Ga naar de inhoud
Startschot aanpak illegaal vuurwerk | Ondernemingsstrafrecht

Startschot aanpak illegaal vuurwerk is gegeven!

Wie ervan uitgaat dat opsporingsdiensten zich pas kort voor de jaarwisseling gaan richten op de aanpak van illegaal vuurwerk komt bedrogen uit. Het startschot is reeds gegeven. In september is door de Minister van Veiligheid en Justitie het Werkprogramma Handhaving Vuurwerk (hierna: ‘ het Werkprogramma’ ) naar de Tweede Kamer gestuurd. Het Werkprogramma is geschreven ten behoeve van de verbetering van het toezicht en de handhaving op (illegaal) vuurwerk. Een intensieve samenwerking tussen onder meer de politie, Inspectie Leefomgeving en Transport, gemeenten, provincies en douane moet leiden tot een effectievere handhaving. De aanpak van illegaal vuurwerk geldt al jaren als prioriteit van opsporingsdiensten. In de strafrechtelijke opsporing ligt de focus op de illegale productie en handel in zwaar explosief vuurwerk.

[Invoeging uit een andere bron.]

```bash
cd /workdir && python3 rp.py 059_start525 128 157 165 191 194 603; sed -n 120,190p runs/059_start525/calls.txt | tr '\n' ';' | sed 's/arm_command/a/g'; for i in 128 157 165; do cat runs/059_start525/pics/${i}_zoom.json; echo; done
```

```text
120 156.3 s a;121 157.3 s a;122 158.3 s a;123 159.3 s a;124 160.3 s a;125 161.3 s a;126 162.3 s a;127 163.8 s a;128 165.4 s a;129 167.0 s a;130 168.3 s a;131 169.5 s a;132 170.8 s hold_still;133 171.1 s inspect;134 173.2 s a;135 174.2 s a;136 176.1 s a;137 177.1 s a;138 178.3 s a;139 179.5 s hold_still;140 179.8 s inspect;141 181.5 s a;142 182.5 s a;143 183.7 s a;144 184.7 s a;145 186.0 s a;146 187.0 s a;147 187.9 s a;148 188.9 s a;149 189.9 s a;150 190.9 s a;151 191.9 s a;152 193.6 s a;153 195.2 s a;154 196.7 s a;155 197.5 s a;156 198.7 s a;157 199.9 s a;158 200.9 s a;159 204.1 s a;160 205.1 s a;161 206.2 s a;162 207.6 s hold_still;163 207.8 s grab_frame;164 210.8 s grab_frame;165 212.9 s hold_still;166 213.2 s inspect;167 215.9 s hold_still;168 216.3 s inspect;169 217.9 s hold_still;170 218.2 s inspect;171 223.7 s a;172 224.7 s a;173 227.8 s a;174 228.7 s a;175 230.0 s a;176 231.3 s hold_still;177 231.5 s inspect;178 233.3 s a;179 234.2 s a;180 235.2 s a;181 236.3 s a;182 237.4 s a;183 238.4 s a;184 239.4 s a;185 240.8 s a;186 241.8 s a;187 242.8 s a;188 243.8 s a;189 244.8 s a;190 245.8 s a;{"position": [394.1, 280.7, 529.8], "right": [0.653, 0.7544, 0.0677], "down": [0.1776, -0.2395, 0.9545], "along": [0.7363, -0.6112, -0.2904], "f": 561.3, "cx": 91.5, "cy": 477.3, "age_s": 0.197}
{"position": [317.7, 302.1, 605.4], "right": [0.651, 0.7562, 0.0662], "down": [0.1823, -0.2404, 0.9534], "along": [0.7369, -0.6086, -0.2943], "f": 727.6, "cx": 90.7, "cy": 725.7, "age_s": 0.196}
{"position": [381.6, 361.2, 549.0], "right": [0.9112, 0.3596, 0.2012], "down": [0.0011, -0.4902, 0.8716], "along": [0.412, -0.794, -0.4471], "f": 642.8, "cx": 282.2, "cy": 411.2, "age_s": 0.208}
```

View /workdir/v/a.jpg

Eenmaal strafrechtelijk vervolgd kan op een forse strafeis van het Openbaar Ministerie worden gerekend. In een recente strafzaak bij de rechtbank Overijssel werd door het Openbaar Ministerie een gevangenisstraf van 18 maanden, waarvan 6 maanden voorwaardelijk, geëist voor het ter beschikking stellen, voorhanden hebben en opslaan van illegaal vuurwerk in november 2015 . Het ging om in totaal meer dan 300 Cobra’s, bijna 100 lawinepijlen, ongeveer 1000 vlinders en een vijftal flowerbeds. Dit betreft allemaal professioneel vuurwerk. Kort gezegd is het voor particulieren verboden dit vuurwerk in te voeren in Nederland, voorhanden te hebben, op te slaan, of daarin te handelen. Dit is vastgelegd in het Vuurwerkbesluit en de Wet milieubeheer en strafbaar gesteld in de Wet op de economische delicten.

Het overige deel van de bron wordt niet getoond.